Quote:
Originally Posted by Runner Runner
The way the tide is turning on the abortion issue, with younger people more likely to be pro-life than their parents....it is the pro-abortion philosophy which is more likely to be viewed as archaic in 40 years. More and more people are finding it incredibly problematic to afford right to life only at birth.
http://www.usatoday.com/story/opinio...lumn/24900705/
There's a lot of nuance here. For example, the rise of the acceptance of contraception changes the perspective of abortion. If you use contraception, the need for abortion as a birth control method goes down. This is very different from the context in which abortion was viewed a generation ago.
There's also been an underlying nuance about the abortion debate that strong abortion defenders have had a very hard time accepting, which is that later term abortions are more morally problematic than earlier term abortions. Both the pro-life movement with "life begins at conception" and the pro-abortion movement that takes abortion to be morally acceptable up to the point of natural birth with "My body, my rights" were not viable positions to hold in the long run.
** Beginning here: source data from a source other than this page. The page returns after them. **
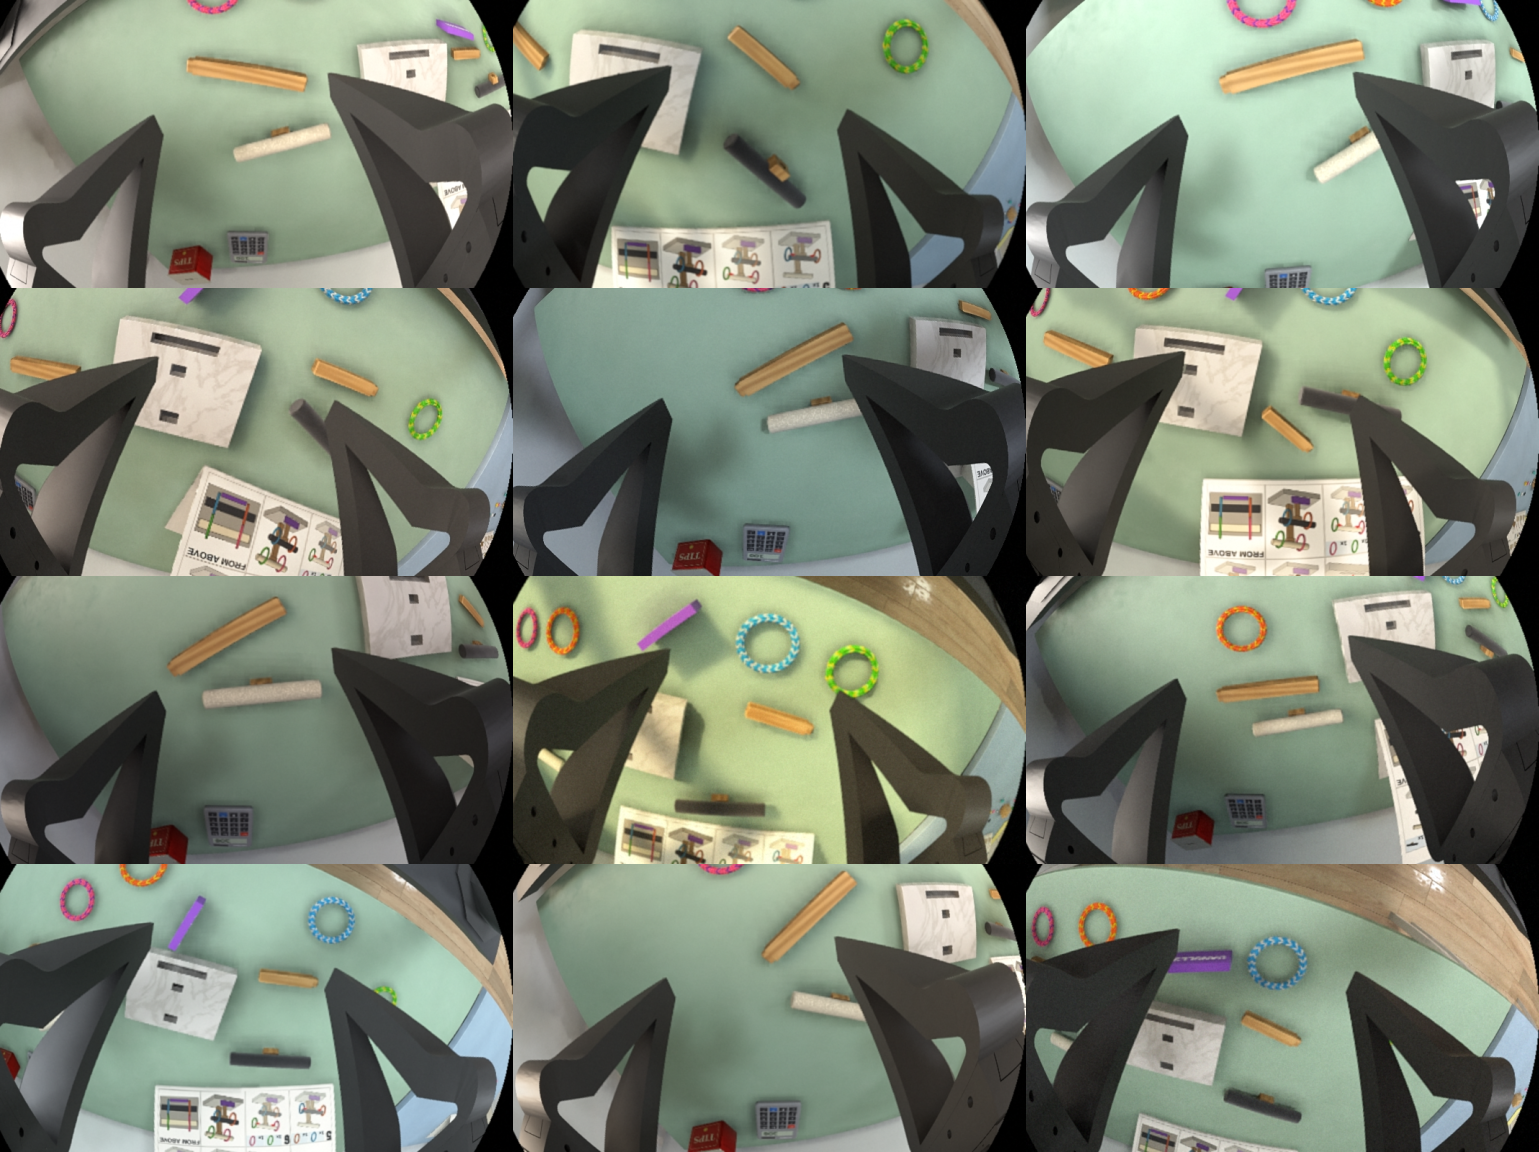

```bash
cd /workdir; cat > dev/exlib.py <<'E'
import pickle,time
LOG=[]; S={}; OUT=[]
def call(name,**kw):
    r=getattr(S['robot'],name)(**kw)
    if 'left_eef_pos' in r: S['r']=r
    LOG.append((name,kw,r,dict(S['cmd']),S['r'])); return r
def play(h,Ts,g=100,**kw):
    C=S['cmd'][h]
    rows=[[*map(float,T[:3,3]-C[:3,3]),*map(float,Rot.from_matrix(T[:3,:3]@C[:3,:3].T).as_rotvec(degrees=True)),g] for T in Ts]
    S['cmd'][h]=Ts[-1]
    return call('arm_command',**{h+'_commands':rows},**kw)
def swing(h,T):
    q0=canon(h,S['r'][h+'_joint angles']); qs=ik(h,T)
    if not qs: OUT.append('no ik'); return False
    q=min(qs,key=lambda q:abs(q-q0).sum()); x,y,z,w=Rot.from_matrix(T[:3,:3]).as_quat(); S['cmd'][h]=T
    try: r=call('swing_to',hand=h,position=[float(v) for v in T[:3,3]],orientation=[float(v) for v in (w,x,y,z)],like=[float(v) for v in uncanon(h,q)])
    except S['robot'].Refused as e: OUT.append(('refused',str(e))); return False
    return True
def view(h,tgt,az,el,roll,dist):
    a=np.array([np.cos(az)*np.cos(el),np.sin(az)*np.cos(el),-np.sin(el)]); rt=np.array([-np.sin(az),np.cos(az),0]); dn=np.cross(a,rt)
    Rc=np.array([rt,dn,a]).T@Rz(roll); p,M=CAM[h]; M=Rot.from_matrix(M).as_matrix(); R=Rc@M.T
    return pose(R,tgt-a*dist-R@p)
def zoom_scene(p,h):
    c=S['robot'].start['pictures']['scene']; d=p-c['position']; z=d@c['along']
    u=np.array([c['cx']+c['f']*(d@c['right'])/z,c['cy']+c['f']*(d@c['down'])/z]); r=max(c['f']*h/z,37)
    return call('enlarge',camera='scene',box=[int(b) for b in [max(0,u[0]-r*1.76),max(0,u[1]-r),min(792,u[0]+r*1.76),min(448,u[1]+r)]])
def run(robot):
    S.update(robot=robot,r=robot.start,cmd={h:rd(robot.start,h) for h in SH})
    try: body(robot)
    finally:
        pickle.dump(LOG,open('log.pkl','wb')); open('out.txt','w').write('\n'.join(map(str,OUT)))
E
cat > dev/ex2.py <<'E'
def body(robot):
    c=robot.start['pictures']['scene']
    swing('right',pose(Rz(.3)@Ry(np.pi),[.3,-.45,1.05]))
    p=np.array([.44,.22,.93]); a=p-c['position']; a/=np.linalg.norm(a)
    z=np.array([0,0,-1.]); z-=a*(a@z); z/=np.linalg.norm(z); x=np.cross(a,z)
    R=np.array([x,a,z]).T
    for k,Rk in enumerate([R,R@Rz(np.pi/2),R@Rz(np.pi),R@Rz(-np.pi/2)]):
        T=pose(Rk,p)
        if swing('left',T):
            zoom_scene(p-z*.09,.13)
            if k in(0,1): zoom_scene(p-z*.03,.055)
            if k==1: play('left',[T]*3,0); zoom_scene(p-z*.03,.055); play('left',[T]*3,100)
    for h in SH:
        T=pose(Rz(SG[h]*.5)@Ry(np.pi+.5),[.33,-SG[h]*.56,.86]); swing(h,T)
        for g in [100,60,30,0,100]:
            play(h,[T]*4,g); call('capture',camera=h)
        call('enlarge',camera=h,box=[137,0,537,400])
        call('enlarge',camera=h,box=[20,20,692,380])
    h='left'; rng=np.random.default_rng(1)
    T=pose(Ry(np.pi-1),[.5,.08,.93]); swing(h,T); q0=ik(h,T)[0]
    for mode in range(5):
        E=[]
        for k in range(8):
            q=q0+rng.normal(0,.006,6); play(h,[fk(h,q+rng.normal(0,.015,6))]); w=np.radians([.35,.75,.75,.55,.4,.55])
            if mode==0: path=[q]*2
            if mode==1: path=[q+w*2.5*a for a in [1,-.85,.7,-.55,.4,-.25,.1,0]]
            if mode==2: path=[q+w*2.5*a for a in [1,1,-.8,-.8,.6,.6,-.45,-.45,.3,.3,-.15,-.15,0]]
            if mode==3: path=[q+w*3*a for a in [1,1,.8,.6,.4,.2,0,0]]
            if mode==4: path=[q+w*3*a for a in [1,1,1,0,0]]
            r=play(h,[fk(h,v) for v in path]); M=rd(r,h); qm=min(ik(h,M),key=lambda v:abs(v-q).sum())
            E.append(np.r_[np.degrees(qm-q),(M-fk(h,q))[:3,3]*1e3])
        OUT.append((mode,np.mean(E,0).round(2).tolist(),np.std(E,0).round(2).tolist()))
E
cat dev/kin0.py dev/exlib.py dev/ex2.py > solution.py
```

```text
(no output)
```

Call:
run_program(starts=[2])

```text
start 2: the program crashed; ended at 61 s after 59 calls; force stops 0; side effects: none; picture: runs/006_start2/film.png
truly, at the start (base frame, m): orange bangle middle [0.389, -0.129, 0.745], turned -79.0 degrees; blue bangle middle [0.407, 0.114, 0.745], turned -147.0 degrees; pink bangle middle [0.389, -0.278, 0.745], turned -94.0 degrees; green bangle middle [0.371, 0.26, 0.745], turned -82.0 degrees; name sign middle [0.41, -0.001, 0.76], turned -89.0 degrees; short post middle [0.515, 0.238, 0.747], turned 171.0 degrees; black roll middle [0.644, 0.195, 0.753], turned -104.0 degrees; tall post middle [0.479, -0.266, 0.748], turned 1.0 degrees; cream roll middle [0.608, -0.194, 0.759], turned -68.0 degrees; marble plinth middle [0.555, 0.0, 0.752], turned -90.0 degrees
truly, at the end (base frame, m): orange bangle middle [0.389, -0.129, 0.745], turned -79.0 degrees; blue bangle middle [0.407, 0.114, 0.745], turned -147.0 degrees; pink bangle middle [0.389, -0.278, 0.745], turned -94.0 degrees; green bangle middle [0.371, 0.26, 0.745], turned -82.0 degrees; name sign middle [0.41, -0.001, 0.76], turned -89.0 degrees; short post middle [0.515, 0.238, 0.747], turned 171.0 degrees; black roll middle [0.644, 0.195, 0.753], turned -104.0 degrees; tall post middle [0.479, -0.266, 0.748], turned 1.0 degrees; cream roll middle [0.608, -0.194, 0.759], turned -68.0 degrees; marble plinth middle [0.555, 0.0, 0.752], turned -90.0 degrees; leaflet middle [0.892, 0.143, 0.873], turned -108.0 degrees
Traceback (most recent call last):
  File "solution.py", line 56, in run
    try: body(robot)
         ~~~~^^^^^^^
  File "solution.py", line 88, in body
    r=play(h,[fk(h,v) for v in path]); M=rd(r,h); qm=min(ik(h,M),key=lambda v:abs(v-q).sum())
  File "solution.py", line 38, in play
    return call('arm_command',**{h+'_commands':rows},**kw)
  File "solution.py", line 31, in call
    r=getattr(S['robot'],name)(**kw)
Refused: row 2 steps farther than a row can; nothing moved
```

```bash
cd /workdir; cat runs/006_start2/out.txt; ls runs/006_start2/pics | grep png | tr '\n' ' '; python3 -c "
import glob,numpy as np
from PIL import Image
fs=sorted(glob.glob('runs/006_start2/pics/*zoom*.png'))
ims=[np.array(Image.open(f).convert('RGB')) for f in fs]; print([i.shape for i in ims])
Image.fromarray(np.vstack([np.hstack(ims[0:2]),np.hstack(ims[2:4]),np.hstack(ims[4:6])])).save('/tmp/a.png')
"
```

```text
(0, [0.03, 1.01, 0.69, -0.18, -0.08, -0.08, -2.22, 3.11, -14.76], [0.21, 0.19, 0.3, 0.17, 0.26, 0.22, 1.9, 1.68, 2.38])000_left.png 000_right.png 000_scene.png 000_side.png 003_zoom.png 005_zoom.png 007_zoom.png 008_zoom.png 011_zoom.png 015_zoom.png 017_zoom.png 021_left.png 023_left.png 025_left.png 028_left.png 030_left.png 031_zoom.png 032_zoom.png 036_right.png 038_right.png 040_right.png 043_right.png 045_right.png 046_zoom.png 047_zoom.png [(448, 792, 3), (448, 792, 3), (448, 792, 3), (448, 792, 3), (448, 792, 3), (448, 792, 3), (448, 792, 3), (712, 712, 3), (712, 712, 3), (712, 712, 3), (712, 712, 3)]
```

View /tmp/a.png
There's simply too much absolutism there to be robust enough.
At this point in time, I with the advent of technology and scientific information that has allowed us to see more deeply into the situation and to expand the window of viability of a fetus, the underlying assumptions that are at play are vastly different than when the original decisions were made.
However, I do not expect the overturning of Roe v Wade as something that's really going to happen here. It certainly has a higher chance right now than it has had in a long time. In another 40 years, I'd expect earlier term abortions to still be legal, and for later term abortions to still be illegal (as they actually are in some 40+ states, I think). But I don't really see it being likely for it to be illegal to abort children with certain types of diseases or genetic abnormalities. (I personally think it's a morally slippery to go down the path of selection based on genetics, but that's a discussion for another time and place that will largely be driven by the changing landscape of genetic testing and genetic remedies that become available over time.)